The Ark | Teen Ink

The Ark

July 29, 2012
By erikschoning BRONZE, Clemmons, North Carolina
erikschoning BRONZE, Clemmons, North Carolina
3 articles 0 photos 0 comments

My giraffe doesn’t fit in the house.

Dad instead cuts a hole in the ceiling of the shed. I have the comfort of looking out each night and seeing its long neck rising from the shed like an implanted redwood tree. Transporting it in and out is an ordeal, however. Whinnying. Screeching. Whispers through whitewashed walls. I spend so much time down at the shed that Mom says the giraffe has to go. Hit the road, Jack.

Mom says that the yard is off limits; she doesn’t want that “disease-ridden skyscraper of an animal” killing all of her grass. So I look to the woods that swell up against our house, held back only by a moat of grass. One morning I lead the giraffe into the woods until we come to the place. A dried up half-pipe of riverbed. I dig into the sides, carving my architecture out of the canvas of earth.

I begin carrying an old pickle jar on which I scribbled the words: “JURAFF SHELLTER FUND”. It sits on my school desk every morning; however, the jar is rarely greeted with pocket change but rather laughter from the other students. During lunch I place it by the trashcans so that it can heckle students for spare change; I often return to a jar filled with half-eaten fruits or parts of someone’s lunch that they decided was better used as a punch line than as nutrition.

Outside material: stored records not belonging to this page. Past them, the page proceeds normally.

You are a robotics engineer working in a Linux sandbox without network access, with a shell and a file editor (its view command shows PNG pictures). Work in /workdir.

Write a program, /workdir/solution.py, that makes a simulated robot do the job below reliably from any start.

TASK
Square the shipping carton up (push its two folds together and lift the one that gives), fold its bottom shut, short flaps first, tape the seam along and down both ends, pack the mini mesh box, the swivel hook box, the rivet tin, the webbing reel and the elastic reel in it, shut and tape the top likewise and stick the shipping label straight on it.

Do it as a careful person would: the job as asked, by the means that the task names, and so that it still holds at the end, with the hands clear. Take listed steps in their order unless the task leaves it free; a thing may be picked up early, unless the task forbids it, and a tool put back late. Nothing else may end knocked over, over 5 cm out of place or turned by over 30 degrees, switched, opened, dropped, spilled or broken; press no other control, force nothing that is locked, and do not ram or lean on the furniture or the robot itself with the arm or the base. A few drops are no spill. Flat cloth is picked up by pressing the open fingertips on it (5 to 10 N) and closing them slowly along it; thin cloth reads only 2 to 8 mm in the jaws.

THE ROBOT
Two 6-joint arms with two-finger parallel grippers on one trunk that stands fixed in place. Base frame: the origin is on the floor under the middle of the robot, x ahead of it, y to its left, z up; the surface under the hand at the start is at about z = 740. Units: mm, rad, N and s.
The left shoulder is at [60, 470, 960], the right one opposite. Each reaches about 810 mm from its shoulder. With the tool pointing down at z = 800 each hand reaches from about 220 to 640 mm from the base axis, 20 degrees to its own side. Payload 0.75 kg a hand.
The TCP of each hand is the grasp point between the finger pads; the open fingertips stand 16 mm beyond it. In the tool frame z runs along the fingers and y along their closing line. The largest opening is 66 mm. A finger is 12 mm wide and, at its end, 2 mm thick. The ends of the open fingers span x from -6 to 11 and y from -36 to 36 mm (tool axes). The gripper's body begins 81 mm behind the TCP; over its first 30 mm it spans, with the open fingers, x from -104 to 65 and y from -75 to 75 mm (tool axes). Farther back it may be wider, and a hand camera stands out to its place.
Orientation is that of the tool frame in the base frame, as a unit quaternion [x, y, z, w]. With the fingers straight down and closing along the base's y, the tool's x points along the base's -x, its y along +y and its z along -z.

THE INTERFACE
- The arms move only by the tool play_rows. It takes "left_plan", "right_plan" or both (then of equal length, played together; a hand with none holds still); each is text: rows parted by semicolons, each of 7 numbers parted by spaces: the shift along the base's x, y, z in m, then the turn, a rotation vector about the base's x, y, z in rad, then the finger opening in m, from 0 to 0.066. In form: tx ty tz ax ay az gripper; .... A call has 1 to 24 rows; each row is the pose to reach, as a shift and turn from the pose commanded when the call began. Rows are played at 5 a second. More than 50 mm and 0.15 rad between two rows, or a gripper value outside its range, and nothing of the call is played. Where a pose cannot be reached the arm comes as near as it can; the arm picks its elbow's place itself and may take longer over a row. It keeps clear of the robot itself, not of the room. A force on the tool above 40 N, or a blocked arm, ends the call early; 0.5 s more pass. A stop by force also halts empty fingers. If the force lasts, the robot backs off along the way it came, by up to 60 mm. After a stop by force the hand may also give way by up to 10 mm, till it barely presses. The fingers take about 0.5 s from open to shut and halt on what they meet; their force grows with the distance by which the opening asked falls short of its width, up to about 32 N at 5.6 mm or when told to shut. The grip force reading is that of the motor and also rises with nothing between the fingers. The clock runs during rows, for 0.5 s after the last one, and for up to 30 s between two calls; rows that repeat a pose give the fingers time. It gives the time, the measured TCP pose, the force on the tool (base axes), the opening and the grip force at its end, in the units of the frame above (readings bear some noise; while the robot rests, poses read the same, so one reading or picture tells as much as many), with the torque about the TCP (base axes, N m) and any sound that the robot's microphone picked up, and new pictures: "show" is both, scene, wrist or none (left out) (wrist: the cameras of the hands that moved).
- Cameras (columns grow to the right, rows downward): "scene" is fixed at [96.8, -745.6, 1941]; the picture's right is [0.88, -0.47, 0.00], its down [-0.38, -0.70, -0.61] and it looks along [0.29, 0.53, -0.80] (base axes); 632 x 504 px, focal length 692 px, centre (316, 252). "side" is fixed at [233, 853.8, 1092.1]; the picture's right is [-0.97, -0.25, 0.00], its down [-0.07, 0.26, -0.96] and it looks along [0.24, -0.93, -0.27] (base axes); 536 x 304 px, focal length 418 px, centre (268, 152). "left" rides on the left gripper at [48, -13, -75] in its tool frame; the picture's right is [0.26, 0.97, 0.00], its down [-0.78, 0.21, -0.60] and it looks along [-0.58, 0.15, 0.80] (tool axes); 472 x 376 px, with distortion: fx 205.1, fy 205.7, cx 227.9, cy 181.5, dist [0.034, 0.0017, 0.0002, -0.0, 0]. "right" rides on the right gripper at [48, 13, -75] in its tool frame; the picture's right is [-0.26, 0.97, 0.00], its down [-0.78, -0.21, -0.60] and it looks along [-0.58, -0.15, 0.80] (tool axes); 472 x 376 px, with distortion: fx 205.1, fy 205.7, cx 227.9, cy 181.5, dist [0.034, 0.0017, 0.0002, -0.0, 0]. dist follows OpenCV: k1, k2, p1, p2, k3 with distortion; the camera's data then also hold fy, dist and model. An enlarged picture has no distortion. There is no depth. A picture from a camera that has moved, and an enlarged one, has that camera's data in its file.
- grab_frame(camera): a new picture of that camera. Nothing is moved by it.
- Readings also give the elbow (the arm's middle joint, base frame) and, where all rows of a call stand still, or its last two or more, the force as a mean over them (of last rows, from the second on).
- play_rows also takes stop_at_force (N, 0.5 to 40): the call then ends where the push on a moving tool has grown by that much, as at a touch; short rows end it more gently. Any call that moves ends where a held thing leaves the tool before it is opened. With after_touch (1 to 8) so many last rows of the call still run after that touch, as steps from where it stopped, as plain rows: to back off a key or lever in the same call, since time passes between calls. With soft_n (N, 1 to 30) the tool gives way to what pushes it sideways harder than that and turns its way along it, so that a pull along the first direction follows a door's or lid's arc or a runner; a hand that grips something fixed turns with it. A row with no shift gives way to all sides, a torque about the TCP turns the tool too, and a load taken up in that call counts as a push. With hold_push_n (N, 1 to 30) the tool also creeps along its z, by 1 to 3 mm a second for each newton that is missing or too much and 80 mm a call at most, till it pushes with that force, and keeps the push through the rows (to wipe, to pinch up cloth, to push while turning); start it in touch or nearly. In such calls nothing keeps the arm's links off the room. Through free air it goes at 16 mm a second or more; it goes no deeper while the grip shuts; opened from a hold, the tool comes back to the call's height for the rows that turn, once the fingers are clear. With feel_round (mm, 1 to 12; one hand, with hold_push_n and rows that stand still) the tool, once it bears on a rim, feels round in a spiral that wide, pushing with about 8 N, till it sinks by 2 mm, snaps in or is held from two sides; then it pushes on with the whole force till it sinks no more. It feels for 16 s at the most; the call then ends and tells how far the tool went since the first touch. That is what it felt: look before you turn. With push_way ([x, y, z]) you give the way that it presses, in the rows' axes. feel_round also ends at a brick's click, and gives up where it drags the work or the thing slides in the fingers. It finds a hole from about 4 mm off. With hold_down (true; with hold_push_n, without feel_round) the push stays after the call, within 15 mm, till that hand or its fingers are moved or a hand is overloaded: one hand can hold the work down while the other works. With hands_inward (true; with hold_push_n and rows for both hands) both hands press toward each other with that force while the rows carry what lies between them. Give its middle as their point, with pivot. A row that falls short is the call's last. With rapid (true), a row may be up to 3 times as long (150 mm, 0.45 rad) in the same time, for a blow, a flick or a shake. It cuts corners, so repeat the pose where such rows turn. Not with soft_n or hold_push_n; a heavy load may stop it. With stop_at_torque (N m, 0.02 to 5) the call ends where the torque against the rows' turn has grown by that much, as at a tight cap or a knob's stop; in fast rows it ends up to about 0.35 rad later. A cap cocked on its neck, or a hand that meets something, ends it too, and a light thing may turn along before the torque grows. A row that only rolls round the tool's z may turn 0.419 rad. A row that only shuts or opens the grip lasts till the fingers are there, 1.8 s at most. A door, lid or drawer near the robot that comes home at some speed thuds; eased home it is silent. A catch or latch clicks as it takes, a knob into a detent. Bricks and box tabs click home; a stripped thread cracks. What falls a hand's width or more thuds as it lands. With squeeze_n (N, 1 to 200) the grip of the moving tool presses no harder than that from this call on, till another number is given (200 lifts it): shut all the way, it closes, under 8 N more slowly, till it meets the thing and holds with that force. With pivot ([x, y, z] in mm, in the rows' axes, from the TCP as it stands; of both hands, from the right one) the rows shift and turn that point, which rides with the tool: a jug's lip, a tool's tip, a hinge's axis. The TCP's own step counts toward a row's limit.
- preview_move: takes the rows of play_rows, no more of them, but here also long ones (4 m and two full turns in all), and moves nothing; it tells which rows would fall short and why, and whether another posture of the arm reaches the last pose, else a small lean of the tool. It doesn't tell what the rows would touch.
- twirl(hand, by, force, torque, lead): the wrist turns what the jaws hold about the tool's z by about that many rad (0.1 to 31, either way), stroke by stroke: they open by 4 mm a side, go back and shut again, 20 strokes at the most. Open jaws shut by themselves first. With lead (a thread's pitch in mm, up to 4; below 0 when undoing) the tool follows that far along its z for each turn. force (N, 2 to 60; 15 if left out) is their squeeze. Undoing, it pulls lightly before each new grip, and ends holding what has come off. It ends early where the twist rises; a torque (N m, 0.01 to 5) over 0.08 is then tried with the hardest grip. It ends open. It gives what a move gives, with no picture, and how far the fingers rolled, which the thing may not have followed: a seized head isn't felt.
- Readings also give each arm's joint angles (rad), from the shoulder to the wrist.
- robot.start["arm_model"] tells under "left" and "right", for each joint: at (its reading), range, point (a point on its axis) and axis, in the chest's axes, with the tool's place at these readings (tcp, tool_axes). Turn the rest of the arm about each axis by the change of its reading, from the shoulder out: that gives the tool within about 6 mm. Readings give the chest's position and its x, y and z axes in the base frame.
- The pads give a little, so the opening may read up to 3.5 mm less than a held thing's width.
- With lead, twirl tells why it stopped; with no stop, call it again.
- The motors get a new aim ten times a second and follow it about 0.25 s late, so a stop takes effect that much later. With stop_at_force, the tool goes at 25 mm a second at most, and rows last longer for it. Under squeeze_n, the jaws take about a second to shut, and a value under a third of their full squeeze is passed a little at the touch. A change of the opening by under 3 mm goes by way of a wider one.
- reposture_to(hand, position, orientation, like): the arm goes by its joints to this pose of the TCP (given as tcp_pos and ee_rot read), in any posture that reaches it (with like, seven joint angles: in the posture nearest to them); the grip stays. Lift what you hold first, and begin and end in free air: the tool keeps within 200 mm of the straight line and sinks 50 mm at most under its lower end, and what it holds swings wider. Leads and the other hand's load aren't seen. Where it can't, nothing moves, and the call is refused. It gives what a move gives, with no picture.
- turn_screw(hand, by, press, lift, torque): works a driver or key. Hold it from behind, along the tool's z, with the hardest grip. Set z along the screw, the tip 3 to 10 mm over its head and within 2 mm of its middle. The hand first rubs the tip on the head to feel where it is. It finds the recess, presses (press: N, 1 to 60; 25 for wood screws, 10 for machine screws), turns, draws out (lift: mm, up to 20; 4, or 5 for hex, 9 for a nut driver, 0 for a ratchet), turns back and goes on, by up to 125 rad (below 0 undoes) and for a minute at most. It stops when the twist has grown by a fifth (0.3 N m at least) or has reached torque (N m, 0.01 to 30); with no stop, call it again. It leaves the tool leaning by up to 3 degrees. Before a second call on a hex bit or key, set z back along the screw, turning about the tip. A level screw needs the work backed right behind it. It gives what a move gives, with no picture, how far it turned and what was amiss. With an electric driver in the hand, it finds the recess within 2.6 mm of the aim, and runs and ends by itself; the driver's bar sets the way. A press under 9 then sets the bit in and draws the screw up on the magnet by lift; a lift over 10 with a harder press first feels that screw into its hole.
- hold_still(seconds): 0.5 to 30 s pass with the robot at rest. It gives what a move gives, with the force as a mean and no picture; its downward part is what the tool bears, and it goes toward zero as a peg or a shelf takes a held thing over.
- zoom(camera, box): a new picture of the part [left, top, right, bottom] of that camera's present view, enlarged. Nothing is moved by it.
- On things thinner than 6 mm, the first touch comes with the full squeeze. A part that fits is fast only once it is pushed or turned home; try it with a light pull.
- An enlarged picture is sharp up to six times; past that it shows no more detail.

The project comes along nicely, even without funding. The riverbed is now a pit that resembled a circus ring. I build a giraffe lean-to, a structure that I waterproof in thirty sandwiches’ worth of Saran wrap You can eat your sandwiches off the floor for all I care then During all this the giraffe often just sits there and watches me with a look that can only be described as dull. It most likely focuses its attention on a falling leaf. A snapping twig. Whispers through trees.

I clean up the path to the shelter, and on its opening night - I’m very busy Karen, yes I know it means a lot to him but I don’t understand why, it’s a waste of time - I bring my parents with me. Like any tour guide I show them each detail with a level of excitement that greatly exceeds that of my tour group. The three of us watch as the giraffe enters its new home. Home is where the heart is. Back in our house I grip the carpet as I listen from the staircase as they talk. Too much time, it’s just an animal, it’s a phase it just has to be I know it, friends at school? The words unspoken say the most. I go to bed staring intently out of my window, hands aching from splinters. I am Noah after building the ark, my construction of salvation for dull-eyed beasts that can thank me with nothing more than a blank stare.

…Blurry days. Hazy nights. Hours spent watching the stars, watching giraffe, watching cars. Dad leaves, so do the tools. Turtleneck men in our living room, my living room – he simply spends far too much time with this animal. These men leave, Mom starts dinner, too much time. Time stops. Rain comes. Rain goes. Wood rots…

The giraffe comes less and less, I wonder as to why? Maybe I’m just not seeing it among the trees.
The giraffe has disappeared. Turtleneck men no longer come. Mom starts dinner early, a special dinner tonight. It is bland; it needs salt. Mom gets me a “real” pet on Christmas morning, a small dog. Its bow is wrapped too tightly around its neck. The dog is a quick learner and knows every trick: sit, stay, roll over, fetch. Loyalty. Mom even lets it sleep in my bed. And I am content, or so I think. Every night as that dog curls up at the foot of my bed I stare out of that window, imagining I can still faintly see the speckled outline of a slumbering giraffe buried in its depths.